On May 13, 2020, Liyuan Sheng was approached by members of law enforcement at John F. Kennedy International Airport as he was about to board a flight to Seattle, Washington. (ECF No. 1 at ¶ 14.) Sheng, who has a history of narcotics offenses, consented to a search of his carry-on luggage. (Id. at ¶¶ 14-15.) During the search, law enforcement found two laundry bags with bundles of cash held together by rubber bands (i.e., Defendant Cash), and also numerous blank money orders (i.e., Defendant Money Orders). (Id. at ¶ 15.) When questioned about the funds, Sheng “appeared to be nervous, ” and could not say how much money he was carrying.(Id. at ¶ 16.) He also said that the money was not his, and that he was transporting it for two friends who planned to buy property in Washington; he could not, however, provide the address for either property. (Id. at ¶ 17.) Sheng also consented to a search of his phone, which contained “photographs and/or videos of marijuana, a ledger, and what appeared to be a marijuana grow house;” he claimed “a friend” sent him the pictures of the “marijuana grow house.” (Id. at ¶¶ 1819.) Law enforcement subsequently seized the Defendant Funds. (Id. at ¶ 20.) That same day, a trained narcotics dog detected the presence of narcotics on the Defendant Cash and the Defendant Money Orders. (Id. at ¶ 21.)
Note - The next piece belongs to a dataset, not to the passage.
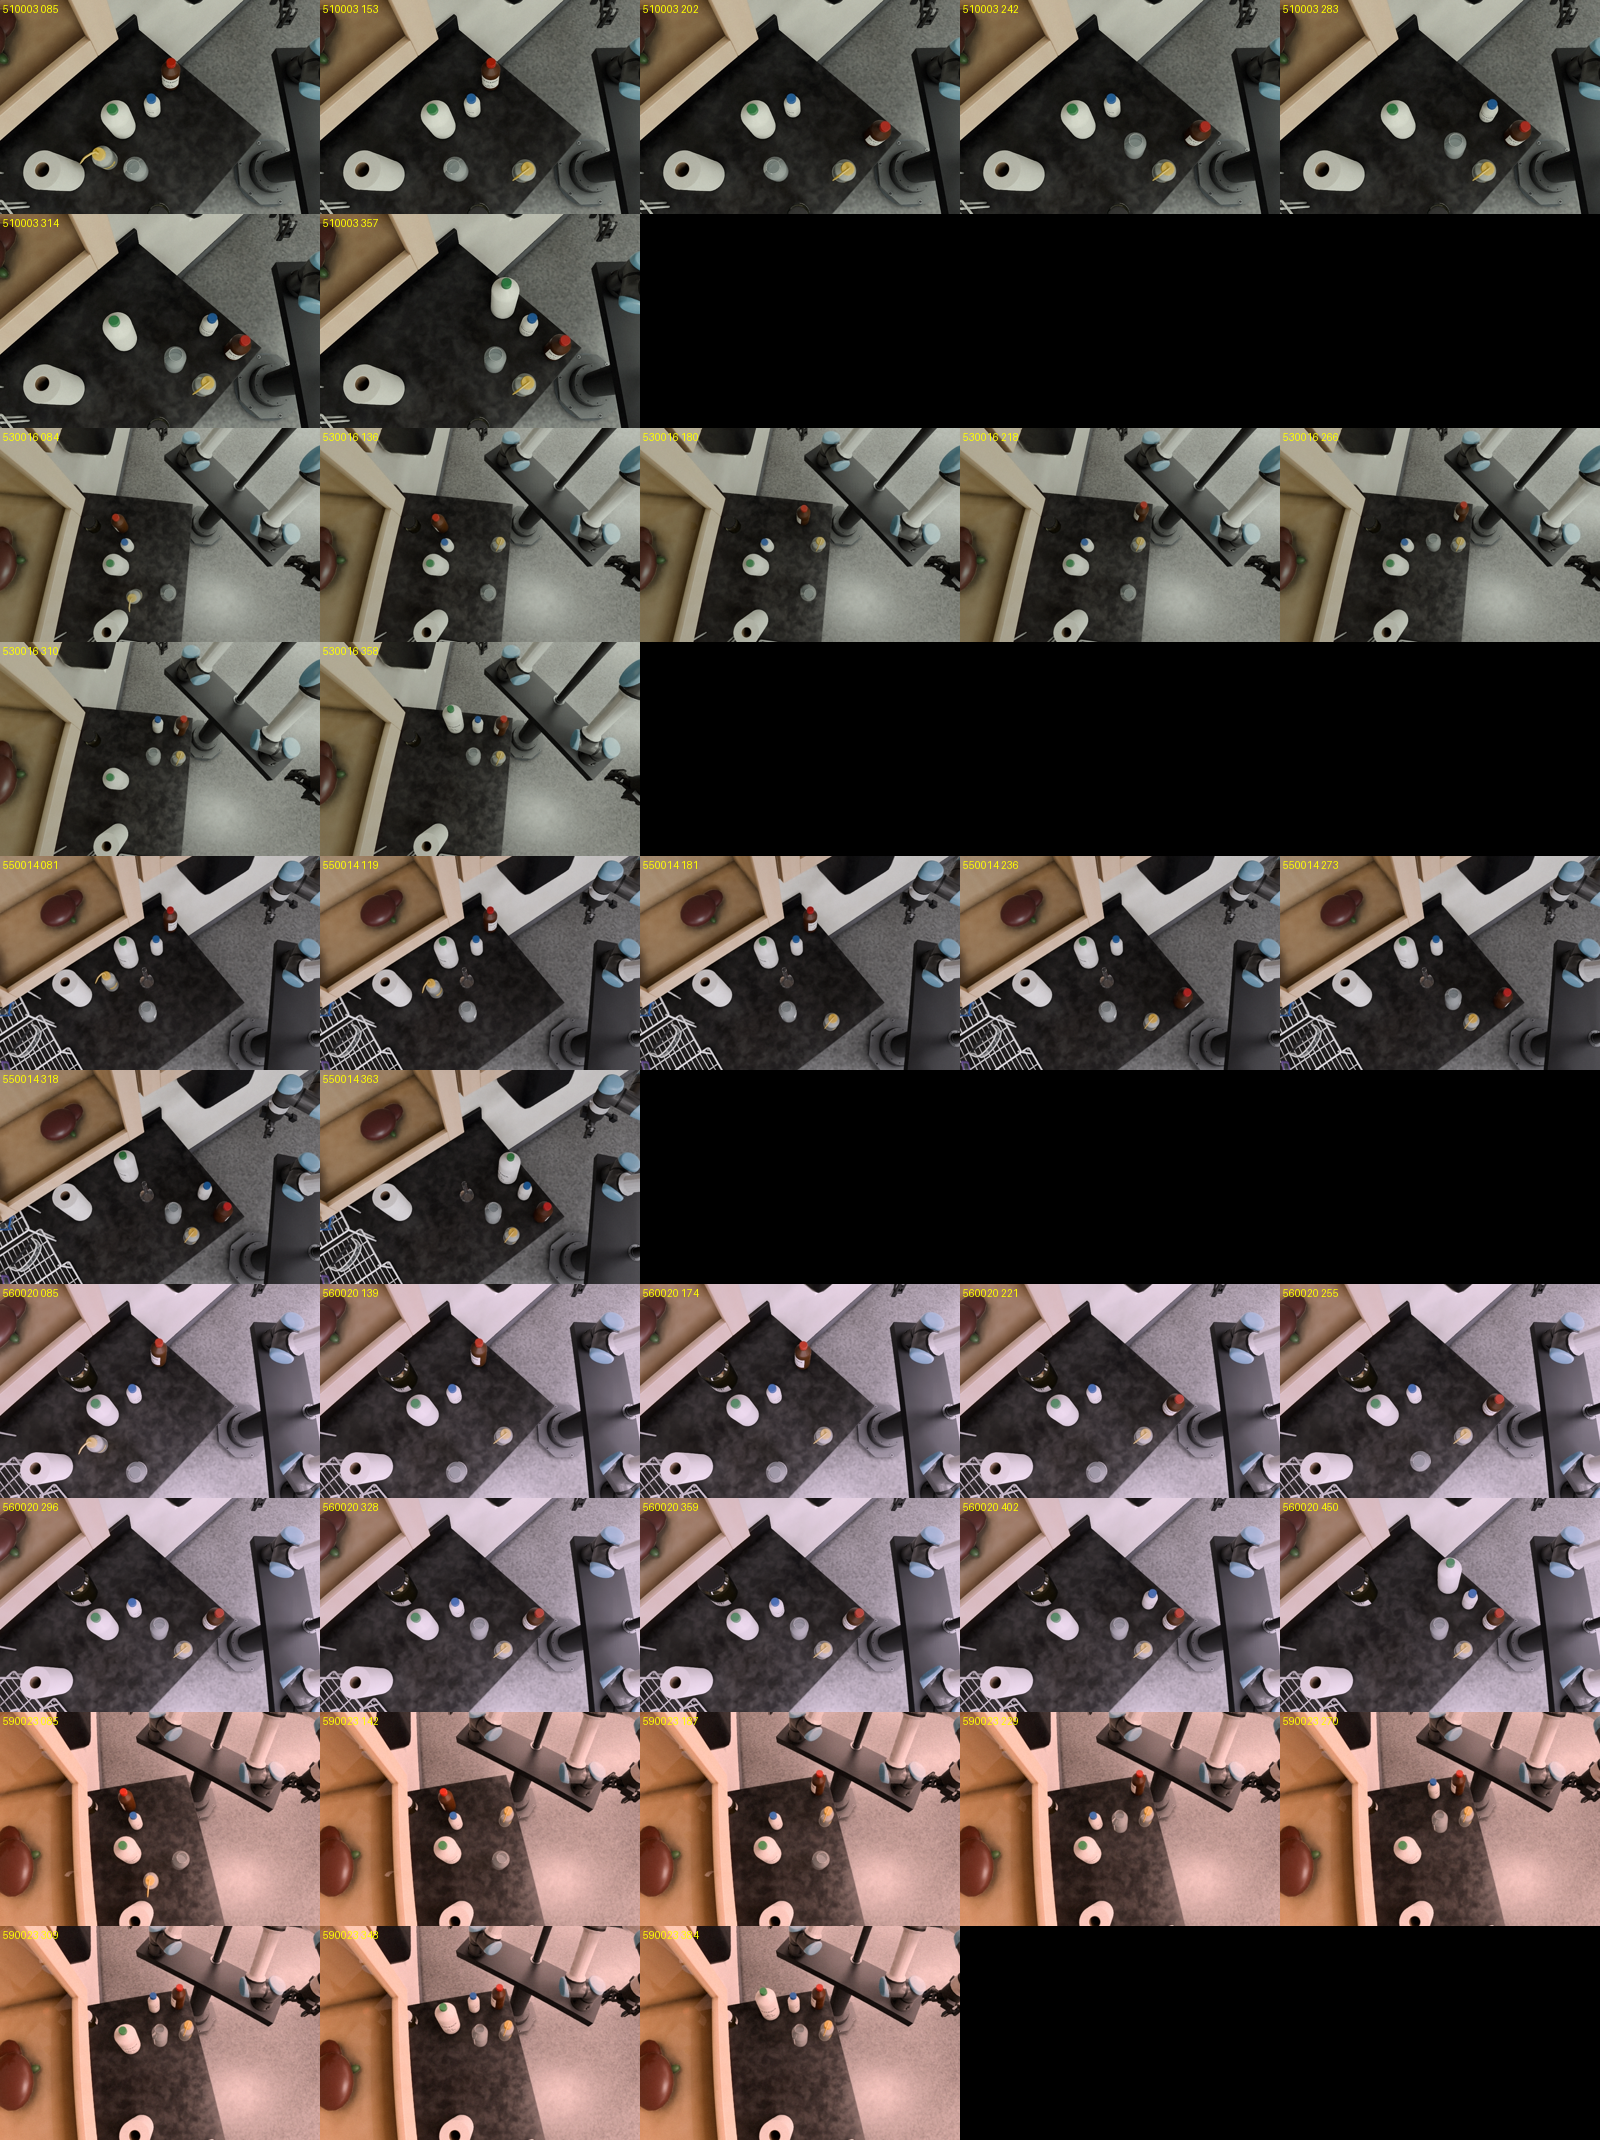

First, Sheng said that he was carrying $100,000. Next, he claimed that he had between $200,000 and $500,000. Finally, he said that he did not know how much money he was carrying. (Id. at ¶ 16.)
Specifically, Sheng stated that “the Defendant Cash was owned by one friend and the Defendant Money Orders were owned by another friend.” (Id. at ¶ 17.)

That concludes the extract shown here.